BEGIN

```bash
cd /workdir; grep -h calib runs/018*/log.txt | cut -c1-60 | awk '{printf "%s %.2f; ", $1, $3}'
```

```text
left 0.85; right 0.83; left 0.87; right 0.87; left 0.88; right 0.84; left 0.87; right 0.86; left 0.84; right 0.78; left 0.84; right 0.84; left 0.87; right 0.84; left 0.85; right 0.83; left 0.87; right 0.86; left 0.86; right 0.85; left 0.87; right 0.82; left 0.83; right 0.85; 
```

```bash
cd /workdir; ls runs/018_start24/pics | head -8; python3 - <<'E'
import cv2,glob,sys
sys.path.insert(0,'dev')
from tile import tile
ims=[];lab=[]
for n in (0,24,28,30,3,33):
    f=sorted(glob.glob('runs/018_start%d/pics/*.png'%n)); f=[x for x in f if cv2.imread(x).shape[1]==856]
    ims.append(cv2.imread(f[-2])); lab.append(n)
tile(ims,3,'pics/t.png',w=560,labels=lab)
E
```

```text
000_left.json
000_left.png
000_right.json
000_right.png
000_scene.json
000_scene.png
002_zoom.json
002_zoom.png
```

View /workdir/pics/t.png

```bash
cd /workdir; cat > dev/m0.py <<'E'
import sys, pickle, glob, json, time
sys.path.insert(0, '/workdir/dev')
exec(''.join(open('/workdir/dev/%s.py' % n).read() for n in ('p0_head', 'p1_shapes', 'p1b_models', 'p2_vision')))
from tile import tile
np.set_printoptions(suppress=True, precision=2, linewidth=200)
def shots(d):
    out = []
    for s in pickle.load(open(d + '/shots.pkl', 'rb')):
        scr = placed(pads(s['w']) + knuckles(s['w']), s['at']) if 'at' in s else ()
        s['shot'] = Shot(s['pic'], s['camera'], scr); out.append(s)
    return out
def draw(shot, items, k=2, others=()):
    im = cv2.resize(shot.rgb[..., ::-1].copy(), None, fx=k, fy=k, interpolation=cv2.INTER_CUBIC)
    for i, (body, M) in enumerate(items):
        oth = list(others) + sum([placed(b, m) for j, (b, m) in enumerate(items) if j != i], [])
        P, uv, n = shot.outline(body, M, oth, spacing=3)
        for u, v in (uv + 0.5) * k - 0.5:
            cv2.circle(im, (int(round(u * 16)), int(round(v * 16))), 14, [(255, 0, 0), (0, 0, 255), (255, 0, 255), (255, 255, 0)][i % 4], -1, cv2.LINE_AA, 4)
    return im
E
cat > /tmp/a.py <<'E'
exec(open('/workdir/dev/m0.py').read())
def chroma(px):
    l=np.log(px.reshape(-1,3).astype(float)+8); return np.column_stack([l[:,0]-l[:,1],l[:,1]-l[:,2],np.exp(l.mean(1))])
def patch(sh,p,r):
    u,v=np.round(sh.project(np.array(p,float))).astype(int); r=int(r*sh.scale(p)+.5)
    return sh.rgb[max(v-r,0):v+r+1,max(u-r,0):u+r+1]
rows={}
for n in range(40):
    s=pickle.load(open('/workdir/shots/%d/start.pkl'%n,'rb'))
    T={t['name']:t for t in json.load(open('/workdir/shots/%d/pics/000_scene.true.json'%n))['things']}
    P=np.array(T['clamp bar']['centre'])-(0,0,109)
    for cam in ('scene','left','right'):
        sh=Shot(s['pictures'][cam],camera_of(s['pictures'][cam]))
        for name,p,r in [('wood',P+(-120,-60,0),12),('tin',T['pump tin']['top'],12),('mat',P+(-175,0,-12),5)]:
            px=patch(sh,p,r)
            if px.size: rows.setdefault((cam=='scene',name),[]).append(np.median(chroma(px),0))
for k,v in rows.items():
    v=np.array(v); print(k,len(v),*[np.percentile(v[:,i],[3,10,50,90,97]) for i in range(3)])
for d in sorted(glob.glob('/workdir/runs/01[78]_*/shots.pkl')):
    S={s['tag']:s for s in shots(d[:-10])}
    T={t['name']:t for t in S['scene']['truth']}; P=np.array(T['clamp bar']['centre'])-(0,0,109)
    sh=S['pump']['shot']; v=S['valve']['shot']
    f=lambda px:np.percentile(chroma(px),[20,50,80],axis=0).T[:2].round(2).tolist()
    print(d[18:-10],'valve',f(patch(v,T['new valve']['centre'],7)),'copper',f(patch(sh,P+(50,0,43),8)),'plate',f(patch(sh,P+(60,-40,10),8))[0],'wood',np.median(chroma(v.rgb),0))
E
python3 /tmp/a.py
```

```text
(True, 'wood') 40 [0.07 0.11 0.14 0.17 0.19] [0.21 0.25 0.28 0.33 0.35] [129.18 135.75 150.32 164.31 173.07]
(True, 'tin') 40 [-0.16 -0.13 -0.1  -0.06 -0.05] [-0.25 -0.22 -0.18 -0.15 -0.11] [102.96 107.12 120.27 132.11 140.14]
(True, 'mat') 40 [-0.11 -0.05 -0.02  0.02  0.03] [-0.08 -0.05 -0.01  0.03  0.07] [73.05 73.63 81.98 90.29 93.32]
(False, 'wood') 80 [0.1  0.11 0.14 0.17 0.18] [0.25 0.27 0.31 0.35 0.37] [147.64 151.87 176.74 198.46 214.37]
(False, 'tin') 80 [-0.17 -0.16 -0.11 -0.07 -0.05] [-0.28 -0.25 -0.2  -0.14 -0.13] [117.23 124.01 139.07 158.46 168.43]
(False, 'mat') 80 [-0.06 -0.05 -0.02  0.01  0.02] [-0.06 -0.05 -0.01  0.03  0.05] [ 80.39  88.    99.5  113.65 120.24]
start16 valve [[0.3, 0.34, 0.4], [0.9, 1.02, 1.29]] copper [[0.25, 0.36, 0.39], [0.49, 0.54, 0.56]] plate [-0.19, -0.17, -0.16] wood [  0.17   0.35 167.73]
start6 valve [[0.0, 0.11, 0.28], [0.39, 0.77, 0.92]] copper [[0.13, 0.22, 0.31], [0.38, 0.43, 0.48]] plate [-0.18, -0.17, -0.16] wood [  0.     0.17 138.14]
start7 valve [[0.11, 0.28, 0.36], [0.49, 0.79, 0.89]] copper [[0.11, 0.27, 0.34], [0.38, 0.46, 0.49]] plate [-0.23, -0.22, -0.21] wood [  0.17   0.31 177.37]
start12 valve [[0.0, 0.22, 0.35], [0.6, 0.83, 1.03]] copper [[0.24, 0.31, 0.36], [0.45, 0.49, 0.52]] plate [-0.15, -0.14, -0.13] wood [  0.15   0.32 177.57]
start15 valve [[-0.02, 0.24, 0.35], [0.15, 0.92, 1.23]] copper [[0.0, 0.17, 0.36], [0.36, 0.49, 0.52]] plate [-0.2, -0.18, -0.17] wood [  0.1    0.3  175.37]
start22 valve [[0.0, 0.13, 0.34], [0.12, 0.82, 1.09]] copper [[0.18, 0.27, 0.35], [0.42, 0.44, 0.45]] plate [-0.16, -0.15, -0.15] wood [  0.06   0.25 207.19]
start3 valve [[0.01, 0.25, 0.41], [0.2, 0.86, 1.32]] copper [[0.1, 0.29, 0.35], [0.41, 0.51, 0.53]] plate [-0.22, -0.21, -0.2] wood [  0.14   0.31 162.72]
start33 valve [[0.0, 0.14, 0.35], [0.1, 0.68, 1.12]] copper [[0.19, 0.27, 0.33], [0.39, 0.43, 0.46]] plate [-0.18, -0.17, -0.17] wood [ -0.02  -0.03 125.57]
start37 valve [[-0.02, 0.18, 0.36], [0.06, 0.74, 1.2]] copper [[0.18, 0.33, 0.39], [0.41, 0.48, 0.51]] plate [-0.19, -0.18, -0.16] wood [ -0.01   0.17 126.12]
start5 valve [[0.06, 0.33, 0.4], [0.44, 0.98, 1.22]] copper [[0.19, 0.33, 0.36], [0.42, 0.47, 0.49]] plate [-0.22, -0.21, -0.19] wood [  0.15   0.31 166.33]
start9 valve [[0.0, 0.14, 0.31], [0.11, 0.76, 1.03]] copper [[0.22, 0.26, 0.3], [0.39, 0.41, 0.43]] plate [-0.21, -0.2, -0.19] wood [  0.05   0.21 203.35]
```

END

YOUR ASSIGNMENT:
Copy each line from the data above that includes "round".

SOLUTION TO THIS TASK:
            cv2.circle(im, (int(round(u * 16)), int(round(v * 16))), 14, [(255, 0, 0), (0, 0, 255), (255, 0, 255), (255, 255, 0)][i % 4], -1, cv2.LINE_AA, 4)
    u,v=np.round(sh.project(np.array(p,float))).astype(int); r=int(r*sh.scale(p)+.5)
    f=lambda px:np.percentile(chroma(px),[20,50,80],axis=0).T[:2].round(2).tolist()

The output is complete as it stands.